Túlio foi além: denunciou também pelo Twitter que seu chefe de gabinete teria sido procurado pela campanha do PSB para "negociar" seu silêncio no segundo turno. Em seguida, o chefe de gabinete negou que tenha existido esse diálogo, mas Gadêlha reiterou a crítica e disse que "é comum pessoas voltarem atrás no que dizem diante de pressão".
O apoio revoltou as lideranças nacionais do partido, que vieram ao Recife no domingo para participar de atos com Campos. O PDT não só compõe a chapa como indicou a vice, Isabella de Roldão, rifando de última hora o nome de Gadêlha da disputa.

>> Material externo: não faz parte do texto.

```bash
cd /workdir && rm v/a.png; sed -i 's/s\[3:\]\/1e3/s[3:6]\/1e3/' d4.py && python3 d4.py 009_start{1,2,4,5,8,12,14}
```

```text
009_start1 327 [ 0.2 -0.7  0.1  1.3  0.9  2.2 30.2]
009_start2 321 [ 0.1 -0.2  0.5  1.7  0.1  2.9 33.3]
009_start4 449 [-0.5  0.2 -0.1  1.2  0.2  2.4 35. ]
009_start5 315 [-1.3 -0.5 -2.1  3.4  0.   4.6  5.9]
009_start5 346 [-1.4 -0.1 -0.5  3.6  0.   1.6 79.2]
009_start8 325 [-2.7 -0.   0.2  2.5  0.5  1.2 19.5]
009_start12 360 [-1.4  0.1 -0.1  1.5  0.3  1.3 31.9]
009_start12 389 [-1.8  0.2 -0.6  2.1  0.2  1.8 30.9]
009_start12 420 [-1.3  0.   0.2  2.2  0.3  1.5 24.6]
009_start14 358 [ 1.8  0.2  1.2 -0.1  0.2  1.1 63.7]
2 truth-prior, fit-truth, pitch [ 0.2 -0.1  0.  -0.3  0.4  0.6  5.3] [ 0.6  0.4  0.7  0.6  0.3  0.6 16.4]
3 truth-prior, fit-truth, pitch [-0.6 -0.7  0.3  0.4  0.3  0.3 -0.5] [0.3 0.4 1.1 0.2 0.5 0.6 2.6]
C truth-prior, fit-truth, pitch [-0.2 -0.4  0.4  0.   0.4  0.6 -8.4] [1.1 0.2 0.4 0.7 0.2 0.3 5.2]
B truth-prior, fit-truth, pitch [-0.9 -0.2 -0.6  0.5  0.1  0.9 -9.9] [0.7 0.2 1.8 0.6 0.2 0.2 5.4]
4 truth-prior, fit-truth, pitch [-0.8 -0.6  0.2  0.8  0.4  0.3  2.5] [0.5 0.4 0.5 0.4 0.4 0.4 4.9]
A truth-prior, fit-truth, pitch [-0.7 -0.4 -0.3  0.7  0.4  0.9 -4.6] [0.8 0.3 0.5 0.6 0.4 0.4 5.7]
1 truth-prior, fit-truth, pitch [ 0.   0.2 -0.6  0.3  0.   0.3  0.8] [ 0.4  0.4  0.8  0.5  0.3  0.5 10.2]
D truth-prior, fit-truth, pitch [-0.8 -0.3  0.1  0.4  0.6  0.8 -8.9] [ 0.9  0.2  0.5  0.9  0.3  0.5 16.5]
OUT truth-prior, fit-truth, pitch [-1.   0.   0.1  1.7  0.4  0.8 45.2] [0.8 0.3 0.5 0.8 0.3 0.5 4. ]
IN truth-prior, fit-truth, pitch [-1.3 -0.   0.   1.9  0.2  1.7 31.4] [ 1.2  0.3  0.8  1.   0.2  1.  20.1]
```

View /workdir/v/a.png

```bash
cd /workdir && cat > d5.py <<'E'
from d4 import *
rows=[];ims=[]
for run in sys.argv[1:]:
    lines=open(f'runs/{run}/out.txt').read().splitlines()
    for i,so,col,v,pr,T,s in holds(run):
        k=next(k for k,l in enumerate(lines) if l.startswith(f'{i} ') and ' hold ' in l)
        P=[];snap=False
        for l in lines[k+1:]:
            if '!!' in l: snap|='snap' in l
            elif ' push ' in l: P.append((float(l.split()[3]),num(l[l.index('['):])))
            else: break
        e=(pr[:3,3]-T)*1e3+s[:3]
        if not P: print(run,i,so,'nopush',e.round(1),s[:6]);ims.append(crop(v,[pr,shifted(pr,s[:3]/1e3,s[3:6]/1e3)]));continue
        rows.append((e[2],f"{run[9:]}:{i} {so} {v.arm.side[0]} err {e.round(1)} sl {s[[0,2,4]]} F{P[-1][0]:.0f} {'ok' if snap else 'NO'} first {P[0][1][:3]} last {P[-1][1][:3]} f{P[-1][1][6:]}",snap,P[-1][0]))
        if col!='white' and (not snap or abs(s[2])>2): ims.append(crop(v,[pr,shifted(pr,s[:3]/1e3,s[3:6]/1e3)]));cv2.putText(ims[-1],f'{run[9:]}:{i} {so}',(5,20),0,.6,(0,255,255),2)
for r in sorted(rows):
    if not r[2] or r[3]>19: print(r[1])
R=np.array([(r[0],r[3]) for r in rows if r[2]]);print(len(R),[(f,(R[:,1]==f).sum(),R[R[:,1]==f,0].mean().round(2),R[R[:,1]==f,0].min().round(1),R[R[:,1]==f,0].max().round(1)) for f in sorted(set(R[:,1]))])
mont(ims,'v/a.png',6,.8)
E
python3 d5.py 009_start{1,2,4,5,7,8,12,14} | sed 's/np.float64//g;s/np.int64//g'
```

"Quem do PDT não tiver com essa chapa não tem mais o que fazer no PDT. O nosso partido não é espaço para traíra! Nós não temos espaço para traíra! A nossa opção eterna, o nosso compromisso é de palavra, é de honra, não é de vaidade", disse o presidente nacional da sigla, Carlos Lupi.
Em outro ato de "infidelidade", o ex-prefeito João Paulo desafiou o PCdoB e anunciou apoio a Marília, indo contra o partido —que está coligado com João.
O PCdoB é presidido nacionalmente por Luciana Santos, que é vice-governadora, eleita com Paulo Câmara (PSB) em 2018.
Em carta pública, o ex-prefeito —que governou o Recife entre 2001 e 2008 e foi ao segundo turno na eleição do Recife em 2016 pelo PT— considerou "deploráveis os ataques ao PT" feitos pela campanha do PSB.
"Sinto-me na obrigação de repudiar esse tipo de atitude política, que não constrói, não fortalece a disputa democrática em nosso estado e enfraquece as forças do campo progressista. Respeito o PT e a sua história. Não podemos aceitar a negação da grande contribuição do PT na vida democrática do Brasil, nas conquistas sociais e dos maiores avanços na gestão pública não só no Recife e em Pernambuco, do qual fiz parte e me orgulho, como no Brasil, com os governos Lula e Dilma", afirmou ele.
PT na mira
Na última semana, cartazes e panfletos apócrifos foram espalhados no Recife com ataques a Marília e sua vinculação com o partido. Em uma das peças, intitulada "Cristão de verdade não vota em Marília", a candidata é citada como política que "pertence ao PT, que persegue os cristãos em todo o Brasil".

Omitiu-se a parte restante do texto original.